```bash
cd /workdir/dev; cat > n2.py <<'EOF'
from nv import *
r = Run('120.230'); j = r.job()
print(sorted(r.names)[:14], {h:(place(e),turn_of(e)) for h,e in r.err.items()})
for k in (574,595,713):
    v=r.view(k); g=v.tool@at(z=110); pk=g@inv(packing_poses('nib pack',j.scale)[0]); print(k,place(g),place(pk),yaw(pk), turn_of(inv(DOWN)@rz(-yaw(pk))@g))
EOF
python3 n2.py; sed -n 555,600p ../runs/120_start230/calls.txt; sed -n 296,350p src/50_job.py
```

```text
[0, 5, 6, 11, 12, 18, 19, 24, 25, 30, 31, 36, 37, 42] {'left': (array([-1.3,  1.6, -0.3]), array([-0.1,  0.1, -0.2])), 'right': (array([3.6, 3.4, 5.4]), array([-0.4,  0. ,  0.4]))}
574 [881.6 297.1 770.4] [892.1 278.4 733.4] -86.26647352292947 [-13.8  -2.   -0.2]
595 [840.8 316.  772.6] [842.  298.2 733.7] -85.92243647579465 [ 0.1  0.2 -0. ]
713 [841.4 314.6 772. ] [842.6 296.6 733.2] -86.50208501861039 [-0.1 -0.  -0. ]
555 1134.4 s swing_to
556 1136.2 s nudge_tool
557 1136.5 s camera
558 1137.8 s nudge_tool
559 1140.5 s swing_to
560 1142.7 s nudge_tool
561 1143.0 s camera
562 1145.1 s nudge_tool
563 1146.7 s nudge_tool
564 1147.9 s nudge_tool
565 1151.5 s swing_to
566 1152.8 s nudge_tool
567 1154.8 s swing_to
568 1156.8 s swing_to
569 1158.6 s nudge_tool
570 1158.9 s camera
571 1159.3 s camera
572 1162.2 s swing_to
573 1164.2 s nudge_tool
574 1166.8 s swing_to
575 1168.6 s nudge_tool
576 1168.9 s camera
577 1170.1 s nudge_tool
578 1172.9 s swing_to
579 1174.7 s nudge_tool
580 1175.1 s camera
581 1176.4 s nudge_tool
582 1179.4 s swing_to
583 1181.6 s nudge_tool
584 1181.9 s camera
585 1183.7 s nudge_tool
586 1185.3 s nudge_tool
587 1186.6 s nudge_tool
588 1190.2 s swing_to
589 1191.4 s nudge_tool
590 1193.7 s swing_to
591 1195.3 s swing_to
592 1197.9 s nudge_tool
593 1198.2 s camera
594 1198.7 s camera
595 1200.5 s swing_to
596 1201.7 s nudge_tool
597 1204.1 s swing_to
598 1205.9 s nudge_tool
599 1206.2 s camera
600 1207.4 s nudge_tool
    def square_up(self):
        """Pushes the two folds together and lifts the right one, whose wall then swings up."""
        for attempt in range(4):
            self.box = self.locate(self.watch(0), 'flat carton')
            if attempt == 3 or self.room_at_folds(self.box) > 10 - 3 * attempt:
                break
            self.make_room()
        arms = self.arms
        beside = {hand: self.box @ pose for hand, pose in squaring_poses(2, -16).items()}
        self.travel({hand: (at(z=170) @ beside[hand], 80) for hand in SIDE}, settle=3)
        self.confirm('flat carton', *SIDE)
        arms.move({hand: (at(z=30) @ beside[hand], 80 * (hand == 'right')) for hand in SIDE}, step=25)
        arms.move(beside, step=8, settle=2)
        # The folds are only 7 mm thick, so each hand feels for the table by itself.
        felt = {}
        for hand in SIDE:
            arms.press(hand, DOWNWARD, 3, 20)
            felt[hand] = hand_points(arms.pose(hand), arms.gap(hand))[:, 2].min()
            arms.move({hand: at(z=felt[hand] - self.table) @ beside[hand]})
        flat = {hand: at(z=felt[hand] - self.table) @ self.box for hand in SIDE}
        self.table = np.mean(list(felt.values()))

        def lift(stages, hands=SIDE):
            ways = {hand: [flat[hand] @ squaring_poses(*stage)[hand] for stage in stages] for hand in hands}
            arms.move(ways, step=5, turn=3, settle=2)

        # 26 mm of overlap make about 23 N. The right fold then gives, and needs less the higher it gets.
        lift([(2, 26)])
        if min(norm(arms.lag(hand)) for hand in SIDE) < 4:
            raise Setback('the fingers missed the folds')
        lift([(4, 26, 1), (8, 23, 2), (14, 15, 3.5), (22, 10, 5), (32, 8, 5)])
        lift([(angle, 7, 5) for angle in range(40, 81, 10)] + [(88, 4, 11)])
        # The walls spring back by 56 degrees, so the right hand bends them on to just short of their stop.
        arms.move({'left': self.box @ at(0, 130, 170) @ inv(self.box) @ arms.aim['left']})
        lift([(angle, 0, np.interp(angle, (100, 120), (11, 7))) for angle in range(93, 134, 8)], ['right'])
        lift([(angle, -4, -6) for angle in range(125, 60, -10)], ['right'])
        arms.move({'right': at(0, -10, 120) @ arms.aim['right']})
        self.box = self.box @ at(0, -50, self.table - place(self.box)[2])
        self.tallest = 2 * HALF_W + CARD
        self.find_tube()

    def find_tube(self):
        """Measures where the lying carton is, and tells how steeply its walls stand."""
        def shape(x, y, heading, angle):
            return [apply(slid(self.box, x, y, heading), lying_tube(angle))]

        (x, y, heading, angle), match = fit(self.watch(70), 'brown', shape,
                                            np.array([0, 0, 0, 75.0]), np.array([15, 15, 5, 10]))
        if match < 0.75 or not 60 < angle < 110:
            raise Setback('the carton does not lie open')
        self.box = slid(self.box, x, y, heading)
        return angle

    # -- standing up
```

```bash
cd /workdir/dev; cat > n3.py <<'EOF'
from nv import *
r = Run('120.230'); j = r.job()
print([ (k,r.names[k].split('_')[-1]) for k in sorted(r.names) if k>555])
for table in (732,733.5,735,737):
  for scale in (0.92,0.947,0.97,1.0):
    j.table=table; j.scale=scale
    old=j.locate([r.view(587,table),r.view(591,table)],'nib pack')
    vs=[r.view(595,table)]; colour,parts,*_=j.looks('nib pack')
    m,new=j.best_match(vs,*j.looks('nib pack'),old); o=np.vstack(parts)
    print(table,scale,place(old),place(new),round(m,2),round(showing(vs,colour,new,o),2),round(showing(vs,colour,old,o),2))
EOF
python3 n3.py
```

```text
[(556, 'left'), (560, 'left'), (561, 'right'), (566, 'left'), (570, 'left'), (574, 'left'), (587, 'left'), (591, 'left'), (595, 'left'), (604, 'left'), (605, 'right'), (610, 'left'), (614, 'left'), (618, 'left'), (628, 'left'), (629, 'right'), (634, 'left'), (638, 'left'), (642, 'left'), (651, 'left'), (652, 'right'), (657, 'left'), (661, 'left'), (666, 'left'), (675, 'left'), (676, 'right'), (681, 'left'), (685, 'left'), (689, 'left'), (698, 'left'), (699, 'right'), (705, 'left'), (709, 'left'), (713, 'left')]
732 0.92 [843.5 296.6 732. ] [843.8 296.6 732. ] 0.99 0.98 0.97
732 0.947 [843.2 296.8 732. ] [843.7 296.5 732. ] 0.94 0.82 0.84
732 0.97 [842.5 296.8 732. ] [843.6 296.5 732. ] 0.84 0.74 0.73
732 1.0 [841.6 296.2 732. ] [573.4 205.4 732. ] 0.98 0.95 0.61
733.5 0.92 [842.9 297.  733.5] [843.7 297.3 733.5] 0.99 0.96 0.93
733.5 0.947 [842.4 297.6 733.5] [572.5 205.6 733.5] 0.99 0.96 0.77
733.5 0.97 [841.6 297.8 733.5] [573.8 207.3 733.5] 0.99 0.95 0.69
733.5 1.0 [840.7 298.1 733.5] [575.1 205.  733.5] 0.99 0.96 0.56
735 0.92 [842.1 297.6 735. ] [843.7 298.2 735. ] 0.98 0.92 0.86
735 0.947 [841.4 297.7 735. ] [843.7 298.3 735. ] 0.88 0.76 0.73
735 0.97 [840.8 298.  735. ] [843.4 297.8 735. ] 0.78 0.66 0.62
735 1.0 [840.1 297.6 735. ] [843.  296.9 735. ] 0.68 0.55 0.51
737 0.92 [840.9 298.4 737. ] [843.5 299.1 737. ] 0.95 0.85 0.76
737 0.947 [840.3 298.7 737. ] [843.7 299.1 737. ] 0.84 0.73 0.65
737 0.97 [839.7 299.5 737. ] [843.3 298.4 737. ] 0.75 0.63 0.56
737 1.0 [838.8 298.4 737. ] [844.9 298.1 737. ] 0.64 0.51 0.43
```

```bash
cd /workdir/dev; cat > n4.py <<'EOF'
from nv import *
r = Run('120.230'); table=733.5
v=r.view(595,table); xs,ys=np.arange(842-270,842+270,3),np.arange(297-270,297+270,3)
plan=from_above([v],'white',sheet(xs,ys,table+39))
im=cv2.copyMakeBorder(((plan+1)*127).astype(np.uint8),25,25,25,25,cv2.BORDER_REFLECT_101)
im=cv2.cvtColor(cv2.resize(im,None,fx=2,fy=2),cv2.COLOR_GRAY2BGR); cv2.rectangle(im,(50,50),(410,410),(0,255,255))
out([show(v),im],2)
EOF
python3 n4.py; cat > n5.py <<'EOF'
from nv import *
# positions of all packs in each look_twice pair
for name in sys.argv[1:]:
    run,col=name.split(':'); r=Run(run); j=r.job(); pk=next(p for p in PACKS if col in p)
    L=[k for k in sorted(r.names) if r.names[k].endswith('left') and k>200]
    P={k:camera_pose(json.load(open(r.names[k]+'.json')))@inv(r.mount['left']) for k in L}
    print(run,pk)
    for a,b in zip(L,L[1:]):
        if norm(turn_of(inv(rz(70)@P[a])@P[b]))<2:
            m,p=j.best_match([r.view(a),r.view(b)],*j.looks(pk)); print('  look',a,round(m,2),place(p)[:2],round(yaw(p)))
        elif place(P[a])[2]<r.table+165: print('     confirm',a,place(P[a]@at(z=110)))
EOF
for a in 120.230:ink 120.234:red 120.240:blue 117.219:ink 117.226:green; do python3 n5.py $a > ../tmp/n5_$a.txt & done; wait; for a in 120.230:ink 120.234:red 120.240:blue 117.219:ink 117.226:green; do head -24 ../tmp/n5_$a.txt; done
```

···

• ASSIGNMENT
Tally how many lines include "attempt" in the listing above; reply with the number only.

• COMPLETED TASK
2